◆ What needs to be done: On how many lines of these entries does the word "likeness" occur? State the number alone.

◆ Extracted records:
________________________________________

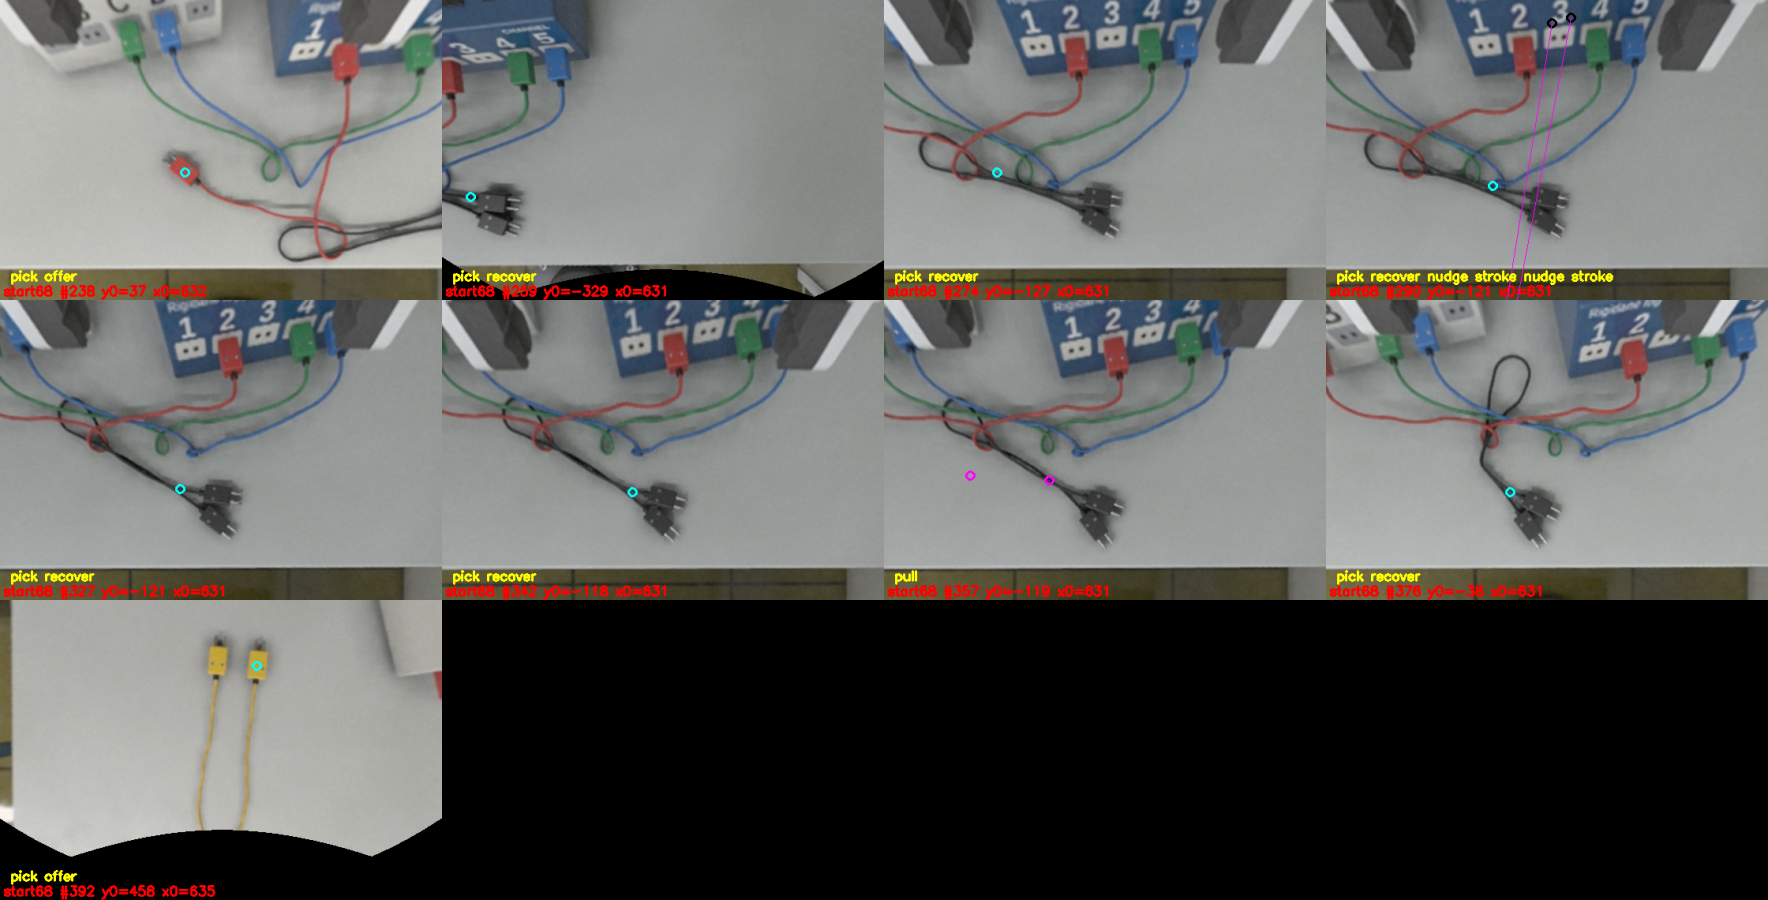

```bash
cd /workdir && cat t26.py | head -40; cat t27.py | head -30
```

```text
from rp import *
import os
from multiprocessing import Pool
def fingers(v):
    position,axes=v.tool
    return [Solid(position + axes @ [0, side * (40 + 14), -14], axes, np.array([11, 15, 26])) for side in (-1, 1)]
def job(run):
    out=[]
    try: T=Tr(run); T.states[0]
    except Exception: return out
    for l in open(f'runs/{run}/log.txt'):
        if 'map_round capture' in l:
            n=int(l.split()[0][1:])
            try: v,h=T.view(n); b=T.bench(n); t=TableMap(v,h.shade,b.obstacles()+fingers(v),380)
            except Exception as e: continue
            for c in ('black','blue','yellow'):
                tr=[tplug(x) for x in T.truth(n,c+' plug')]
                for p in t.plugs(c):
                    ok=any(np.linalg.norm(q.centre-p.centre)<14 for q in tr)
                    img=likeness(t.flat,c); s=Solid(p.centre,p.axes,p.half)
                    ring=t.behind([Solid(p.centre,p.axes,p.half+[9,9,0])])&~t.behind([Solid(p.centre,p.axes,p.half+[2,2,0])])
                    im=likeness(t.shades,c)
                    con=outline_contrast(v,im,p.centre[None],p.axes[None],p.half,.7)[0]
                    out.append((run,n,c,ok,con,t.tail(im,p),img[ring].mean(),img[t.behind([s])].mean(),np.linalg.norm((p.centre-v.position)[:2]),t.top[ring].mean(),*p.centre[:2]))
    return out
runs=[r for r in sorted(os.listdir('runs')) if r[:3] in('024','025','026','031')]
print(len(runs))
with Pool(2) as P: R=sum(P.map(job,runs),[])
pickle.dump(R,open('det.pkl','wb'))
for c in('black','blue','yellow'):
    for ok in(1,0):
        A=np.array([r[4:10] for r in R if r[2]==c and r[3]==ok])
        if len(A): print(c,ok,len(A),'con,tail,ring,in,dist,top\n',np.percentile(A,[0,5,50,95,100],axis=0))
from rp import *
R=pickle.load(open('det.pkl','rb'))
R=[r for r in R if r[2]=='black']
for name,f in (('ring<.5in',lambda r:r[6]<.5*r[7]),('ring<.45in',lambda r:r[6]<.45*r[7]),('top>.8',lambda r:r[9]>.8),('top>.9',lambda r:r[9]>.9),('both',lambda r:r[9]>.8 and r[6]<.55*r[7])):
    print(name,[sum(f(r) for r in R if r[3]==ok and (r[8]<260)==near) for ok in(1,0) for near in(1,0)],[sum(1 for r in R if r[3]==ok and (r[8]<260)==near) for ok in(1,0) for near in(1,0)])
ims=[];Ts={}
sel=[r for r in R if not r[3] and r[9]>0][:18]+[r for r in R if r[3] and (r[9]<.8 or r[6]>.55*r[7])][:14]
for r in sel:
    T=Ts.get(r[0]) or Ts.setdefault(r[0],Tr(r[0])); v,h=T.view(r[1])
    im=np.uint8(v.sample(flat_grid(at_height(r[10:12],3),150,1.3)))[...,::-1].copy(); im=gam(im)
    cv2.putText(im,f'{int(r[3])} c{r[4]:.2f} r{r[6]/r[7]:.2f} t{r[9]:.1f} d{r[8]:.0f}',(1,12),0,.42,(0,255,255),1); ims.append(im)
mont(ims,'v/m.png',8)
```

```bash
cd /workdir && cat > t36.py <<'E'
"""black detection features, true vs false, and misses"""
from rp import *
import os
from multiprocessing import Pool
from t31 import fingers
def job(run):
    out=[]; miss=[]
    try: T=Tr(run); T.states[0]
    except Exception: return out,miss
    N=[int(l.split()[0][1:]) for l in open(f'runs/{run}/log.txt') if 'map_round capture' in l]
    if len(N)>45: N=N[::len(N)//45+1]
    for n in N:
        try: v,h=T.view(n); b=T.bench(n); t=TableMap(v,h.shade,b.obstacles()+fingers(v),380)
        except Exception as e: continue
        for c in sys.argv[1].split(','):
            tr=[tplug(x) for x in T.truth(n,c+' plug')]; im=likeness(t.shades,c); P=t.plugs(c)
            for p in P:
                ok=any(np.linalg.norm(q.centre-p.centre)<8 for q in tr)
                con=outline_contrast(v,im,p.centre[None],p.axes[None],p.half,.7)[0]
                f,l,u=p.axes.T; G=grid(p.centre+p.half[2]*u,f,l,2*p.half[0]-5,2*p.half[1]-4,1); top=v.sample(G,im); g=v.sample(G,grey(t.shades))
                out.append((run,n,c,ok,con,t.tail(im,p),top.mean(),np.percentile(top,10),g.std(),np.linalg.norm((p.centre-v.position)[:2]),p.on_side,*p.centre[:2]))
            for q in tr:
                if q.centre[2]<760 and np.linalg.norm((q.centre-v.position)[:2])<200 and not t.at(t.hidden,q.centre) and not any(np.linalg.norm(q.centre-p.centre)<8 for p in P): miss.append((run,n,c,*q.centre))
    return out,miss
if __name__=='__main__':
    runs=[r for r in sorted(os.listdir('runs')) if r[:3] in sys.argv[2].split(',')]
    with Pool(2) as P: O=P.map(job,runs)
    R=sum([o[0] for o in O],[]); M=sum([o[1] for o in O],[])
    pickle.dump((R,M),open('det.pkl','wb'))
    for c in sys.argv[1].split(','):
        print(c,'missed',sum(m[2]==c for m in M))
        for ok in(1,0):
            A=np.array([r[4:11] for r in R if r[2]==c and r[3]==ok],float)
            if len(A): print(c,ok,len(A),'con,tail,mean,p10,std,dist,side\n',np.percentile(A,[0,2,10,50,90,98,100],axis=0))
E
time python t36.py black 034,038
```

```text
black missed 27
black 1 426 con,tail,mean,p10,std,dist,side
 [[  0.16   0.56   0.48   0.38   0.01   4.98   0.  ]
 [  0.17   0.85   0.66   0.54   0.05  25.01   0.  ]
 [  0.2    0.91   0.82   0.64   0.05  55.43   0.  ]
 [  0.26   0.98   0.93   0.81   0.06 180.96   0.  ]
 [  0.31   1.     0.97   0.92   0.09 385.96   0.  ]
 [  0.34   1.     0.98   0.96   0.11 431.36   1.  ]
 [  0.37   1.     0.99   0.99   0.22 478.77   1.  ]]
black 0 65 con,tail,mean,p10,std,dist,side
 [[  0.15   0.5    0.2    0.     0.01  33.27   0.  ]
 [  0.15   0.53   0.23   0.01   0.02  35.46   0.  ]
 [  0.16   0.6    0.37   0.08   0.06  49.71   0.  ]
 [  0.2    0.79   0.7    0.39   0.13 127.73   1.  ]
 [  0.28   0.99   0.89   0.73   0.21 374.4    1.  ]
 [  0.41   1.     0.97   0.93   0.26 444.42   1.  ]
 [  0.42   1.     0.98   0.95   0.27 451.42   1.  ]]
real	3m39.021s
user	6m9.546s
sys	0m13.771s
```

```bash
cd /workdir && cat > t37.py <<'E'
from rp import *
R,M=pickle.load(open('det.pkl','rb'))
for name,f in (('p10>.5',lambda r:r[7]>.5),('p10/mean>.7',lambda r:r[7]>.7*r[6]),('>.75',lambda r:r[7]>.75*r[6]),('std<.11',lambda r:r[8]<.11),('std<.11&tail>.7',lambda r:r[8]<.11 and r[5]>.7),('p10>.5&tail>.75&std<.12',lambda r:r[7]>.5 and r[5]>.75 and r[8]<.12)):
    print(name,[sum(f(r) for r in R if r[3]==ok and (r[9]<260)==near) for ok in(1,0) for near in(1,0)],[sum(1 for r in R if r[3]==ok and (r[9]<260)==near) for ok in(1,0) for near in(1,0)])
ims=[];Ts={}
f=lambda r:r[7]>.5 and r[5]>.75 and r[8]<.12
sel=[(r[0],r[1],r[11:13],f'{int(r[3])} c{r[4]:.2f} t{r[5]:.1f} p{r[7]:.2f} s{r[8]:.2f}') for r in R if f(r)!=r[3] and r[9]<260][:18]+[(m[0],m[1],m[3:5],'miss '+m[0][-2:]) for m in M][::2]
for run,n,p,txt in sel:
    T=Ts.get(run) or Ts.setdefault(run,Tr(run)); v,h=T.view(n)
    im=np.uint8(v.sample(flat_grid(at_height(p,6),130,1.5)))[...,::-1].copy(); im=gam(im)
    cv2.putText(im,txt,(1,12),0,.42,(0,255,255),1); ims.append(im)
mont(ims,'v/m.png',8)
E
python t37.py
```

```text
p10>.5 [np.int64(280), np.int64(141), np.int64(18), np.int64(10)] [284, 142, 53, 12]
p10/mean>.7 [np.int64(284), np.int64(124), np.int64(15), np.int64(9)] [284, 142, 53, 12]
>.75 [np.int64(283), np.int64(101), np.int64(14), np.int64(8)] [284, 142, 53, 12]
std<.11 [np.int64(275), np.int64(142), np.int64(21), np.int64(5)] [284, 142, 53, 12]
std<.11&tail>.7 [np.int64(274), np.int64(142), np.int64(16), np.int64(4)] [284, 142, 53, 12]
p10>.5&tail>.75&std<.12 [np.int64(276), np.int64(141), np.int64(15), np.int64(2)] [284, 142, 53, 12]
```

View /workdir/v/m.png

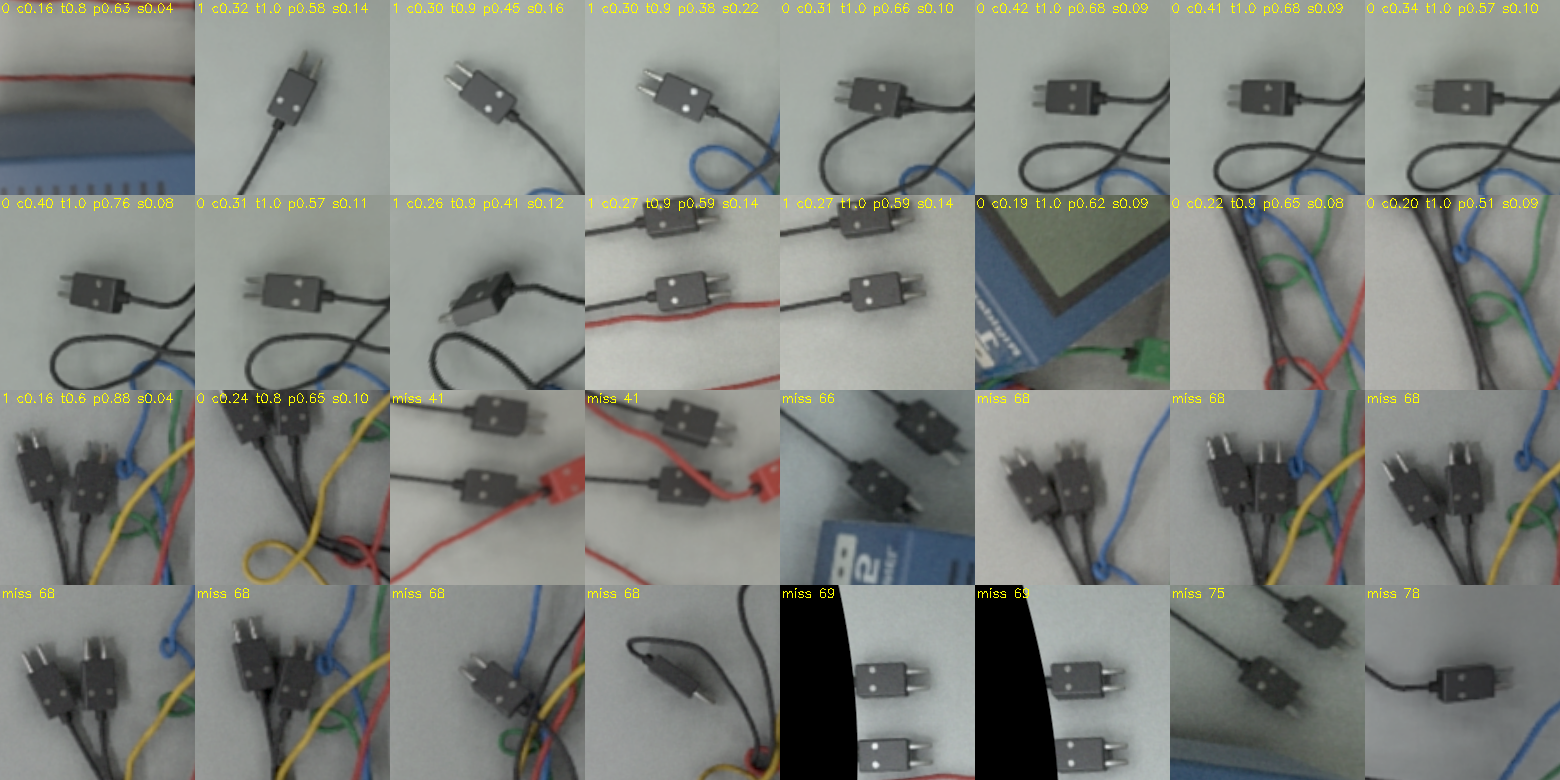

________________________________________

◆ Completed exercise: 3